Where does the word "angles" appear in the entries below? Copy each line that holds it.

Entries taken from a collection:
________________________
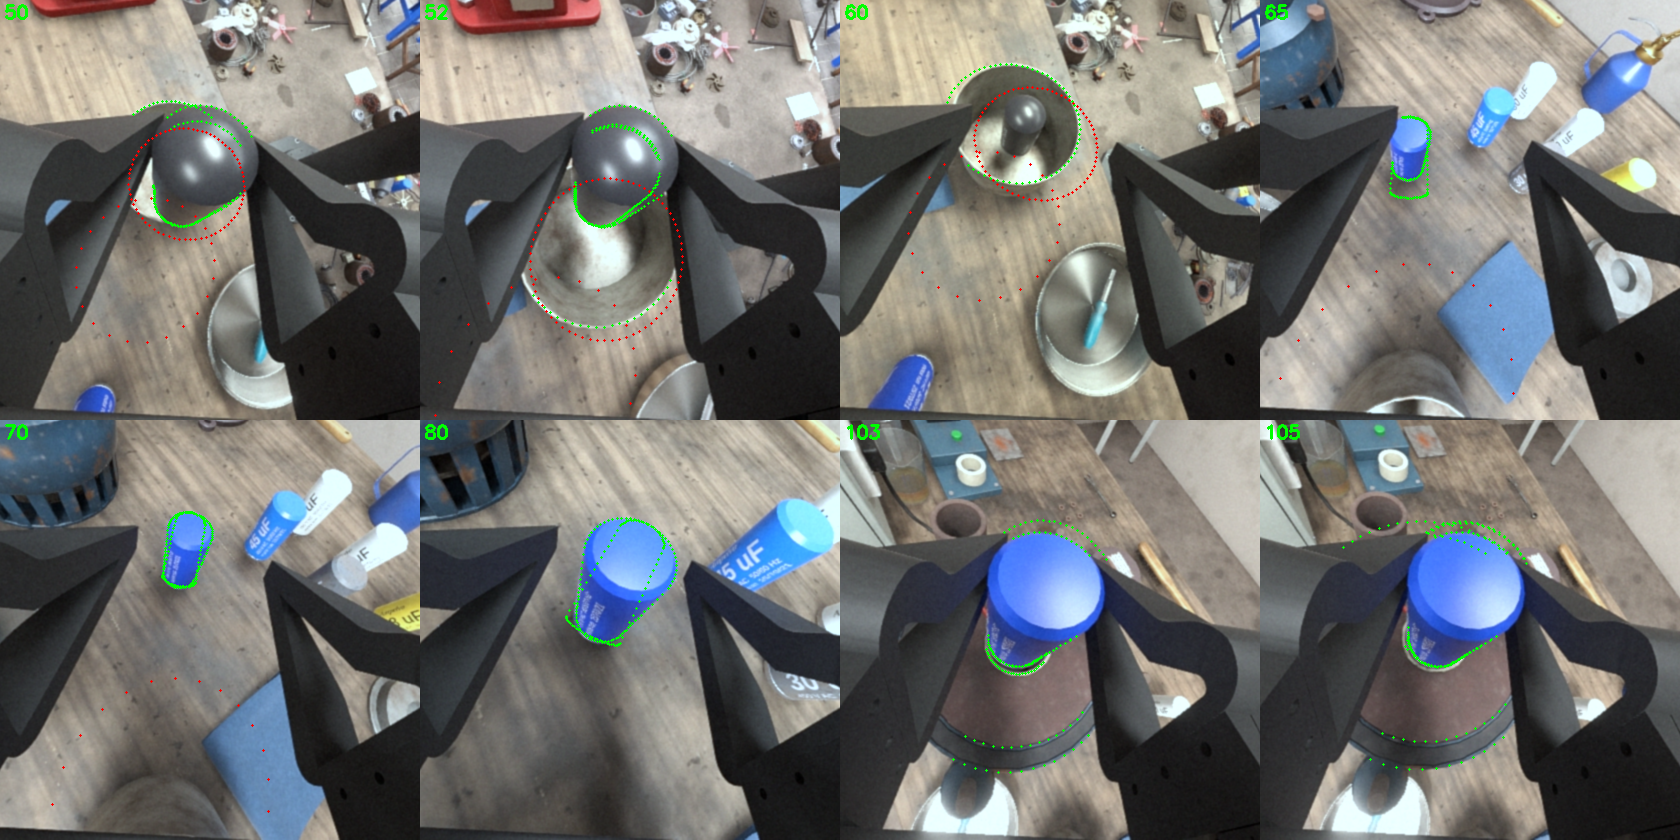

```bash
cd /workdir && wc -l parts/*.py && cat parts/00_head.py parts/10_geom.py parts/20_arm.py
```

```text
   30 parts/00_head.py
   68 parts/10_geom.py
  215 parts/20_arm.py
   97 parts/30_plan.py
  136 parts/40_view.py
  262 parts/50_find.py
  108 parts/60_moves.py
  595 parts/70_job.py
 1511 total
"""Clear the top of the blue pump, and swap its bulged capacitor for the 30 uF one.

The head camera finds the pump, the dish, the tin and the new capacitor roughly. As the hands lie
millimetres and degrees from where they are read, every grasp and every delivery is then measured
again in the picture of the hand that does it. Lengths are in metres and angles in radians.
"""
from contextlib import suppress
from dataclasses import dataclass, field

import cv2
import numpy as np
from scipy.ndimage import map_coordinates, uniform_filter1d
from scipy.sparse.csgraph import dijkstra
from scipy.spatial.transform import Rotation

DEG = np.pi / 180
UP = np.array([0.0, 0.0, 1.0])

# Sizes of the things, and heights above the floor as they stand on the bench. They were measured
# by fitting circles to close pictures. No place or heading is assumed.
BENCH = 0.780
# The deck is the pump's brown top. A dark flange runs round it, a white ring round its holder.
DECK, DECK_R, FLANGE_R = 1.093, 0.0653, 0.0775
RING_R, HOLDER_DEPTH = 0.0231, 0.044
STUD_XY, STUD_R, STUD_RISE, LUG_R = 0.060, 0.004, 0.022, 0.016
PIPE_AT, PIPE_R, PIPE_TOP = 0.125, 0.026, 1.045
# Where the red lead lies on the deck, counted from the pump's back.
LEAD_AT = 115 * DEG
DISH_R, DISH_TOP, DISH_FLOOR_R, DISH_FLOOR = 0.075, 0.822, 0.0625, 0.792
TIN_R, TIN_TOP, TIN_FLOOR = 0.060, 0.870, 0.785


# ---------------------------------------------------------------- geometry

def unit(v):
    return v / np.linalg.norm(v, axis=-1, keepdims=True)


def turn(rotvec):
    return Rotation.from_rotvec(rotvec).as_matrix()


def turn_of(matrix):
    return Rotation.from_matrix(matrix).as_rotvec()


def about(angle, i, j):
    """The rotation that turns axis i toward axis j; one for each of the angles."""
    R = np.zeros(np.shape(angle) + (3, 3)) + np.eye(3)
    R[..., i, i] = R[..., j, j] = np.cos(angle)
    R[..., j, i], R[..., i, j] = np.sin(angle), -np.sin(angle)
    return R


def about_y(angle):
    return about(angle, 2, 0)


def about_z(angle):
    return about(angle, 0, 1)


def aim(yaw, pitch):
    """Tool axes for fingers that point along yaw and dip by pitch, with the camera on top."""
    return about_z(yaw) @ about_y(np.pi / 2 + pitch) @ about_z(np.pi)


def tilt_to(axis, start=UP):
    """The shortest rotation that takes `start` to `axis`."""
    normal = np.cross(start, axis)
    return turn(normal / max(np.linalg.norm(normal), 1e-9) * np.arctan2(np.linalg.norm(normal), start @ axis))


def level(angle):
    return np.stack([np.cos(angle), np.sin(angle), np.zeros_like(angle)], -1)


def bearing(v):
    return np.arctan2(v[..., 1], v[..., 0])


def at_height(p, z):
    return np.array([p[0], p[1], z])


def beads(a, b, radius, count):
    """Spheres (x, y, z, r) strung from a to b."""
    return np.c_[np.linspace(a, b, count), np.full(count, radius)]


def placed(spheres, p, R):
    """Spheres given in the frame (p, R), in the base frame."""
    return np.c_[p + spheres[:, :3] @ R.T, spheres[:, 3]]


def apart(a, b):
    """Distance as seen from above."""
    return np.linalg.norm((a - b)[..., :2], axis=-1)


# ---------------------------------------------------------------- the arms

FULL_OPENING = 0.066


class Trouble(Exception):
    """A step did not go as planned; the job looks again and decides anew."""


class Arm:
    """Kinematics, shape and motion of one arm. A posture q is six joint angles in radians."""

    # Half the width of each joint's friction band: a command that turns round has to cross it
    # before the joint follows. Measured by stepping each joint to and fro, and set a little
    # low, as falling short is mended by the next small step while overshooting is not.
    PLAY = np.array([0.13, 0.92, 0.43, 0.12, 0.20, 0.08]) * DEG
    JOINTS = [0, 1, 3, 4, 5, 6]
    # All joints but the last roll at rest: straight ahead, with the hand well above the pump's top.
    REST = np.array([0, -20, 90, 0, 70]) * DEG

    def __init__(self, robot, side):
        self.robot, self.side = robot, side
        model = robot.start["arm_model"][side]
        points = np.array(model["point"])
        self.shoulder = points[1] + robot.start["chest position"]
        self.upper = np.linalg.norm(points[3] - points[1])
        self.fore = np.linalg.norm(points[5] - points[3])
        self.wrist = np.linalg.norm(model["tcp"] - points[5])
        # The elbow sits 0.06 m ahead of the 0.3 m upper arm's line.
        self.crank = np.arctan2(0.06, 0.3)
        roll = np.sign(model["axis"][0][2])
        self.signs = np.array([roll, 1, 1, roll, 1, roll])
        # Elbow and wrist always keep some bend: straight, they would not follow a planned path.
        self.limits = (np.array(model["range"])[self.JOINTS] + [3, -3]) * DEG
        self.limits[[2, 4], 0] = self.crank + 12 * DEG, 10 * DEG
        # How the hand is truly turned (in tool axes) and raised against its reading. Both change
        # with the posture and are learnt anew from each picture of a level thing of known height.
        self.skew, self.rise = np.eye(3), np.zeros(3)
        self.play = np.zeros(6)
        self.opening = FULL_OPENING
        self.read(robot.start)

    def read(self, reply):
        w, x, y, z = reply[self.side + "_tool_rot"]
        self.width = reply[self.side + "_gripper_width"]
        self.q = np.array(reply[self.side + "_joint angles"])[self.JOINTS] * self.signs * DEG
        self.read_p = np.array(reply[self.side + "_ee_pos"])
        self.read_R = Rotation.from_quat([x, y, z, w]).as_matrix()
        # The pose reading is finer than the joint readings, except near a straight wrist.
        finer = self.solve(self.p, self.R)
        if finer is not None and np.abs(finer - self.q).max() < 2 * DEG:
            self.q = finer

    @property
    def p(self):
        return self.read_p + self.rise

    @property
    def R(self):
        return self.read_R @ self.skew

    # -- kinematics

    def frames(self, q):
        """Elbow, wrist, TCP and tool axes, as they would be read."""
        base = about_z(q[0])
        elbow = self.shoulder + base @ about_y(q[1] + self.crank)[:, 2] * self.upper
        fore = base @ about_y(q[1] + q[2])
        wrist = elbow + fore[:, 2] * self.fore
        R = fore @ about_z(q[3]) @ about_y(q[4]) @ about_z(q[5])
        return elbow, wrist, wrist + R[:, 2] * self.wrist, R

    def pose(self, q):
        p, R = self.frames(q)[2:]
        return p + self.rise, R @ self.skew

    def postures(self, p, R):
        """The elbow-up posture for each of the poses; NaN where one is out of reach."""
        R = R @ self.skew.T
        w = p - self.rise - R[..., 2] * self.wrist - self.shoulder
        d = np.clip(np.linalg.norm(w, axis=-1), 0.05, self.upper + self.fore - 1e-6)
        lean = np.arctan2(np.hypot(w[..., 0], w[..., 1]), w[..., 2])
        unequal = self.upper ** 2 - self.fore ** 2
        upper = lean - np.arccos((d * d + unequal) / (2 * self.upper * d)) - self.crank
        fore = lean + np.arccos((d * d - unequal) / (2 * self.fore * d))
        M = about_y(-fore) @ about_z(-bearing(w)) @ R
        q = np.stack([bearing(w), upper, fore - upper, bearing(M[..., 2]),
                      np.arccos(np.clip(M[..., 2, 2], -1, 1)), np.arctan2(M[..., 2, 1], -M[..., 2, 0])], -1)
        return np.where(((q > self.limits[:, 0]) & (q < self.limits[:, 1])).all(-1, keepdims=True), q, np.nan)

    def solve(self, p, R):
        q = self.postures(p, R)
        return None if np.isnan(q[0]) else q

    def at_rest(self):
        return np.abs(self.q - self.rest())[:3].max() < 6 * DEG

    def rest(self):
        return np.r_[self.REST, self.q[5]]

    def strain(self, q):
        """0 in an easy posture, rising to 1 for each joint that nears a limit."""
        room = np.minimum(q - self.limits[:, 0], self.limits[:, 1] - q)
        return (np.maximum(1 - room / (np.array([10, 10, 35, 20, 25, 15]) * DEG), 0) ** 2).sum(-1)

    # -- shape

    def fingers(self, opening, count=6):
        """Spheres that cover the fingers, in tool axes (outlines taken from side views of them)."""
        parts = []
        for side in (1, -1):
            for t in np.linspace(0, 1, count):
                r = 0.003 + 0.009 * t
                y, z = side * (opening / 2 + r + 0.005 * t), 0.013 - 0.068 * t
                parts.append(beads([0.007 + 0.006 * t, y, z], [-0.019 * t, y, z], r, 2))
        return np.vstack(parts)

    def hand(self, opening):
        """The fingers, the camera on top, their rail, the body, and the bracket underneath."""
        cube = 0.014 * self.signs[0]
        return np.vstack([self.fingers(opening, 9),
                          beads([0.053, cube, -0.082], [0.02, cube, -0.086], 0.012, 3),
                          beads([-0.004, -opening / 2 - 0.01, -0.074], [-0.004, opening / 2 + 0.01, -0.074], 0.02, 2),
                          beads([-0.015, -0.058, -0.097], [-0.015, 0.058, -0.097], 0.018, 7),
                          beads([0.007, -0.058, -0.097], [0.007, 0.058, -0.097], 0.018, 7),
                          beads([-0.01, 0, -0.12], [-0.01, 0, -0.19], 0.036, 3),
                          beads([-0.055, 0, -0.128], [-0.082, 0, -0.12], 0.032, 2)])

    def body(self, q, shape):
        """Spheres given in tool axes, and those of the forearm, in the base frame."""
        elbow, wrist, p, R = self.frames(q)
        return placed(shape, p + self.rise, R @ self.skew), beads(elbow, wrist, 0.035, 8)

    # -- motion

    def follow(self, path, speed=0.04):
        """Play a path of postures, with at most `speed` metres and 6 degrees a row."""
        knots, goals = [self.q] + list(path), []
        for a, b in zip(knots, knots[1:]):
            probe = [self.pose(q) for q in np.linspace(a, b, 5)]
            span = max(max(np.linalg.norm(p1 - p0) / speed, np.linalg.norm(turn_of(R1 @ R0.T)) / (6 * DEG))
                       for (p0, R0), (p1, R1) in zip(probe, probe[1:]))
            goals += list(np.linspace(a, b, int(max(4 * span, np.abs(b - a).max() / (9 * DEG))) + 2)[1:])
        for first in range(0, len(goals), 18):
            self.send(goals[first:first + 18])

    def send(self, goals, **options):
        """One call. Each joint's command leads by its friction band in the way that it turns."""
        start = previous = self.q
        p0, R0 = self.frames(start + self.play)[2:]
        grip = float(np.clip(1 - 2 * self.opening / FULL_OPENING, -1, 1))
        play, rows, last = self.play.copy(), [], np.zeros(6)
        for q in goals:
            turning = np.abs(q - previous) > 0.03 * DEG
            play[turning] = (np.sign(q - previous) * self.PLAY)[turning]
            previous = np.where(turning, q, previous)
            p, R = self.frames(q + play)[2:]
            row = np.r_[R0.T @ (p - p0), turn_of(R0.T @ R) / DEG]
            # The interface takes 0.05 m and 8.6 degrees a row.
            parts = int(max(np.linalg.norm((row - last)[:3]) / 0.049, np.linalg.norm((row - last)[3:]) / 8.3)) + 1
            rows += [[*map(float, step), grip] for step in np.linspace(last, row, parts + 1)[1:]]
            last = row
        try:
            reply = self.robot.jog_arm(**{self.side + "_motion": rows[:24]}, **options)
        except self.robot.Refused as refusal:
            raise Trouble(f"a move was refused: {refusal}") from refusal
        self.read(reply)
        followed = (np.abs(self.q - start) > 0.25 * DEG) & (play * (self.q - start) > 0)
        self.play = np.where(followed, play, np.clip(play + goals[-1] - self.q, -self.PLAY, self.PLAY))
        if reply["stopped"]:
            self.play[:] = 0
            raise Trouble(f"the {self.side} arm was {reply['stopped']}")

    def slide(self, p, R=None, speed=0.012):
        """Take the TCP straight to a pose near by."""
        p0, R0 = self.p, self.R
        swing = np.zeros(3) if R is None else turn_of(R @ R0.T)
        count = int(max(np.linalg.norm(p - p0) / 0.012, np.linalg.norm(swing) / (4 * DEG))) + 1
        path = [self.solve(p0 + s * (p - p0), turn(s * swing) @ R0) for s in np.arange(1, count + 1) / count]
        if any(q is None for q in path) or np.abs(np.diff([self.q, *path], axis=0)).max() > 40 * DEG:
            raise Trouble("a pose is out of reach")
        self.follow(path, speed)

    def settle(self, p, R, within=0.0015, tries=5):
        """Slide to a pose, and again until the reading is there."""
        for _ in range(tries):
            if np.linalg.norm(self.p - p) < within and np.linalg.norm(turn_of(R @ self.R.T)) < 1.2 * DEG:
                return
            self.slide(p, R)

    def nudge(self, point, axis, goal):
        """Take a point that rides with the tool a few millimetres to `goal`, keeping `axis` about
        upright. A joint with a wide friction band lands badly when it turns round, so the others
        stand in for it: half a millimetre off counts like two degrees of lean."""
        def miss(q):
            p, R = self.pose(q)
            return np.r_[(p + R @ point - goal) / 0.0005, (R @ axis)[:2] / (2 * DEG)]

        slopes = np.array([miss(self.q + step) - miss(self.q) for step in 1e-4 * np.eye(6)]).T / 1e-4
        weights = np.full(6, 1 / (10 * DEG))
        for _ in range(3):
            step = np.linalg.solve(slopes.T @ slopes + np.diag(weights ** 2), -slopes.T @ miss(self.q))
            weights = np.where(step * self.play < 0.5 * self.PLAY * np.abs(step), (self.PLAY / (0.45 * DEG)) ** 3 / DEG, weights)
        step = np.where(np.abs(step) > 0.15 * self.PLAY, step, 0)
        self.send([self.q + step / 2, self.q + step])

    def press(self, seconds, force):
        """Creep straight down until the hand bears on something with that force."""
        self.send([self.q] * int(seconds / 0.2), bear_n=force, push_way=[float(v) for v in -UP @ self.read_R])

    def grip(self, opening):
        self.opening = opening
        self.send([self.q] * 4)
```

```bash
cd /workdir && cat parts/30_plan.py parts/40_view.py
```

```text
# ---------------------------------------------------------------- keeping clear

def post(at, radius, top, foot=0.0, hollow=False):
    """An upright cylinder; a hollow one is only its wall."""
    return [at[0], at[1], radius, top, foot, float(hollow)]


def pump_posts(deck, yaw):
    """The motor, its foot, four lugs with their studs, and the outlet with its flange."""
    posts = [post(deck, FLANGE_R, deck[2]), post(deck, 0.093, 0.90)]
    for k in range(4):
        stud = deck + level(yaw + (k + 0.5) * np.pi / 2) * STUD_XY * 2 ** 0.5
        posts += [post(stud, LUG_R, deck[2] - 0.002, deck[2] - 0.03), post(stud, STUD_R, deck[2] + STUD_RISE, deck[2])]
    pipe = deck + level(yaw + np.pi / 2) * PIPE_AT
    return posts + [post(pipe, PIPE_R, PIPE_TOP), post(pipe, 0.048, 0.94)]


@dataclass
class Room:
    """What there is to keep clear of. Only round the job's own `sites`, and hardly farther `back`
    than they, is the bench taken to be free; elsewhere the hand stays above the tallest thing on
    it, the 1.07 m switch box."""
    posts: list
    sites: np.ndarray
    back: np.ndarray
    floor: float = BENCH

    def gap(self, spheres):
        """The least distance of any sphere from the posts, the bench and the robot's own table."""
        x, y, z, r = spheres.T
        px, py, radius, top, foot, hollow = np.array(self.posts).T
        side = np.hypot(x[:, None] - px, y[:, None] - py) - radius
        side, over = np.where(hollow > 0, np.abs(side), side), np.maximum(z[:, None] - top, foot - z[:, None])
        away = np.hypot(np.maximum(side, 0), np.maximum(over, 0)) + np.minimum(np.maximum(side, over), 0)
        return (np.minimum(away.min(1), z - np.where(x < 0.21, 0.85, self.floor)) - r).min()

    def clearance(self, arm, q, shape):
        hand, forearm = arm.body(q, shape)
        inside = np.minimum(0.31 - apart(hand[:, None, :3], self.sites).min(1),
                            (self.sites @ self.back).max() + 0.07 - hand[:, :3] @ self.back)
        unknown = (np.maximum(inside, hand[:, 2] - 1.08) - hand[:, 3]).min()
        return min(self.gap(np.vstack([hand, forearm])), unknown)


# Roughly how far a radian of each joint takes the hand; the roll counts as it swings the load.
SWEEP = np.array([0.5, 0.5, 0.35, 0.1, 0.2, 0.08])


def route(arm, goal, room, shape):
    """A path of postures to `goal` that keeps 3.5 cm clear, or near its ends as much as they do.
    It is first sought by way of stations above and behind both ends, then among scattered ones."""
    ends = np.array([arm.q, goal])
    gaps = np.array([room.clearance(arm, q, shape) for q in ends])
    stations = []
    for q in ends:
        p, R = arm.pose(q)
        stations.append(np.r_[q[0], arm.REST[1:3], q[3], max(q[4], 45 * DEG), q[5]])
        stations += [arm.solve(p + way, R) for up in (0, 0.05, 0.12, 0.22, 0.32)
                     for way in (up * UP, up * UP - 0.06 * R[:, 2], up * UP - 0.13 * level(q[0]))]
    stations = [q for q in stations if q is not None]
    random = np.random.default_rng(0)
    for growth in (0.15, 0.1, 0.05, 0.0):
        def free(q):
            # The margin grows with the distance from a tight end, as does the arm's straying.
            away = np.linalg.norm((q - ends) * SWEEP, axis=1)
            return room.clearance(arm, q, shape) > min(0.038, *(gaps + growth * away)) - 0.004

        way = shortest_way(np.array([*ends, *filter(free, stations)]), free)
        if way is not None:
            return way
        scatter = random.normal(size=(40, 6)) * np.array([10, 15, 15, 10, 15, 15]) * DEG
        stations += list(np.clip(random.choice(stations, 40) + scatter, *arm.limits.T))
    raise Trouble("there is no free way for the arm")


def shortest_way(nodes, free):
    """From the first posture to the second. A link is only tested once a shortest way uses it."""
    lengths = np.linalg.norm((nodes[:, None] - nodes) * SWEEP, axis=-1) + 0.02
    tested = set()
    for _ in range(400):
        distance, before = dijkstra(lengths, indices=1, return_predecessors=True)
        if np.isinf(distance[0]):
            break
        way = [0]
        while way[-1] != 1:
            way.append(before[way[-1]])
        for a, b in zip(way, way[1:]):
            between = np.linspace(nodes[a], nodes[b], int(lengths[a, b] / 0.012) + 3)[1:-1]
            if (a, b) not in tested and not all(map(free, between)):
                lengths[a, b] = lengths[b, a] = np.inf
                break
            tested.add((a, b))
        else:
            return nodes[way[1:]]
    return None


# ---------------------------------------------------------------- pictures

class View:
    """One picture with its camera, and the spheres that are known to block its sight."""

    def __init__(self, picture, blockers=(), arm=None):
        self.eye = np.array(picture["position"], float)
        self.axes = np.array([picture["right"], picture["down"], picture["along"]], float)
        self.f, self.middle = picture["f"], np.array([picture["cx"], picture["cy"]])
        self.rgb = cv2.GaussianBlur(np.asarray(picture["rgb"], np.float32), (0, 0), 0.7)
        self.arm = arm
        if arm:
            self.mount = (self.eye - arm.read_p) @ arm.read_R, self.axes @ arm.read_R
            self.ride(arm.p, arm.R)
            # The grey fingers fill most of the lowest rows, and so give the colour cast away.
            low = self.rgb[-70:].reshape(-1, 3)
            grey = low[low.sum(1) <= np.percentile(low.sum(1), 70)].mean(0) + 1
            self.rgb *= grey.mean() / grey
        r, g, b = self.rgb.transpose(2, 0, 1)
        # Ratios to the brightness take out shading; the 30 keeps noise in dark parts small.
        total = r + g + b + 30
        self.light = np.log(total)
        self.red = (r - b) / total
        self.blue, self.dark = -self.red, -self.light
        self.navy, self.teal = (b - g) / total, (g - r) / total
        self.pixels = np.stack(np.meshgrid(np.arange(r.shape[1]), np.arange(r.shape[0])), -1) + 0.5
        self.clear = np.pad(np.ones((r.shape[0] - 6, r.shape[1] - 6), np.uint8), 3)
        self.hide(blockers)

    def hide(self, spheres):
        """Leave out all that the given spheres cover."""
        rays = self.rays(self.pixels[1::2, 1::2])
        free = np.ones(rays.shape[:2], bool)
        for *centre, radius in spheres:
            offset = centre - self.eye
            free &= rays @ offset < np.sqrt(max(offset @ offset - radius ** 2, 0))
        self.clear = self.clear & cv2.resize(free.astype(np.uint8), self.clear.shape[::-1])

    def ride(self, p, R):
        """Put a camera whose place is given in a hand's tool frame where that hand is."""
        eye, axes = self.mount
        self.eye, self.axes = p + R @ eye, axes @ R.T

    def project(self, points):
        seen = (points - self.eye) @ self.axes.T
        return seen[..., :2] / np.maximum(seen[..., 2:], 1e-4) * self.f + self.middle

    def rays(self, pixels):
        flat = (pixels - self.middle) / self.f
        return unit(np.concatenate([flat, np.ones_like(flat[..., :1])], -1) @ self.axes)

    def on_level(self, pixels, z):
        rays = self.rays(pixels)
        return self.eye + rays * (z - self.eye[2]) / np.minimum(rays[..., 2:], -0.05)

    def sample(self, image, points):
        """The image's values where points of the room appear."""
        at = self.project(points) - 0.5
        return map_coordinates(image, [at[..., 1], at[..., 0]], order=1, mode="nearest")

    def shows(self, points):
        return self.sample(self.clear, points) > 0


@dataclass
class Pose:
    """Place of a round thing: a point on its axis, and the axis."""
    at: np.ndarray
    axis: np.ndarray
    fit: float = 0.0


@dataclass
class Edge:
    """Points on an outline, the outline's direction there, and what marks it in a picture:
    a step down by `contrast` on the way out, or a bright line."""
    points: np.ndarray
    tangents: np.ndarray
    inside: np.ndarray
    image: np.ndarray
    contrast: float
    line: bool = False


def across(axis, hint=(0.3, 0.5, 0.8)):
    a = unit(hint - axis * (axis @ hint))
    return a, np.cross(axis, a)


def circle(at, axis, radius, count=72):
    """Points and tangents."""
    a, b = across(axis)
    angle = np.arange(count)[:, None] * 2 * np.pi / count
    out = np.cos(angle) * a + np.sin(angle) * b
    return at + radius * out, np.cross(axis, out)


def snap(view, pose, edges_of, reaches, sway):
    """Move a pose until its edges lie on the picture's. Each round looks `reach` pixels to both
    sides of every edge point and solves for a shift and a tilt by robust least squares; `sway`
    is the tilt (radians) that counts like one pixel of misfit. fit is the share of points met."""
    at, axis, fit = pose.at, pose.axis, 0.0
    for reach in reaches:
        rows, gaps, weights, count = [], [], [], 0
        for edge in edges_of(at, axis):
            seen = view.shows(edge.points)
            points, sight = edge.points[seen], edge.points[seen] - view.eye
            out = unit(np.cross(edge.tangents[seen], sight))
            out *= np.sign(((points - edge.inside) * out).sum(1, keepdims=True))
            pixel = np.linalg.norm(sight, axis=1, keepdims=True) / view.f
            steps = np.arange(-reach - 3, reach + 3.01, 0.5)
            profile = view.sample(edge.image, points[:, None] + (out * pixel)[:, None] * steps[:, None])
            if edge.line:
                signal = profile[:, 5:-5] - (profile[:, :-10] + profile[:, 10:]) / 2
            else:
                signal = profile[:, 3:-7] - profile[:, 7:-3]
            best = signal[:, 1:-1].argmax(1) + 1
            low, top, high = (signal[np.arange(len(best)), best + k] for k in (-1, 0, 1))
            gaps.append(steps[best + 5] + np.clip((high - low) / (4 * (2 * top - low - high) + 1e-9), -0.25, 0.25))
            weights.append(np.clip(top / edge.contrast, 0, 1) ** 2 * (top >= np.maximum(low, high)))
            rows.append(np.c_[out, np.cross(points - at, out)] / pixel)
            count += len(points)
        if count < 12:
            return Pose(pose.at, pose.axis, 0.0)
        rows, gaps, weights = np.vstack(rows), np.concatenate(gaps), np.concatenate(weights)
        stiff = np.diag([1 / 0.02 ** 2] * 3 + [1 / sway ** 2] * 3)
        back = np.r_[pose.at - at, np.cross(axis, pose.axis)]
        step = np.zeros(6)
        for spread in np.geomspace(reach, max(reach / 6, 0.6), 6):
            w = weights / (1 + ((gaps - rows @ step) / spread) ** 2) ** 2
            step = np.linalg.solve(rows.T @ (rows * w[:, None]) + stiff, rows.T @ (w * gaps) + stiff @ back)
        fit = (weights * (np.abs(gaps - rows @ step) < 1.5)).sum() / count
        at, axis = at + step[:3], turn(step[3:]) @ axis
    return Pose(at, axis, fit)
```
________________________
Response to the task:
again in the picture of the hand that does it. Lengths are in metres and angles in radians.
    """The rotation that turns axis i toward axis j; one for each of the angles."""
    """Kinematics, shape and motion of one arm. A posture q is six joint angles in radians."""
        self.q = np.array(reply[self.side + "_joint angles"])[self.JOINTS] * self.signs * DEG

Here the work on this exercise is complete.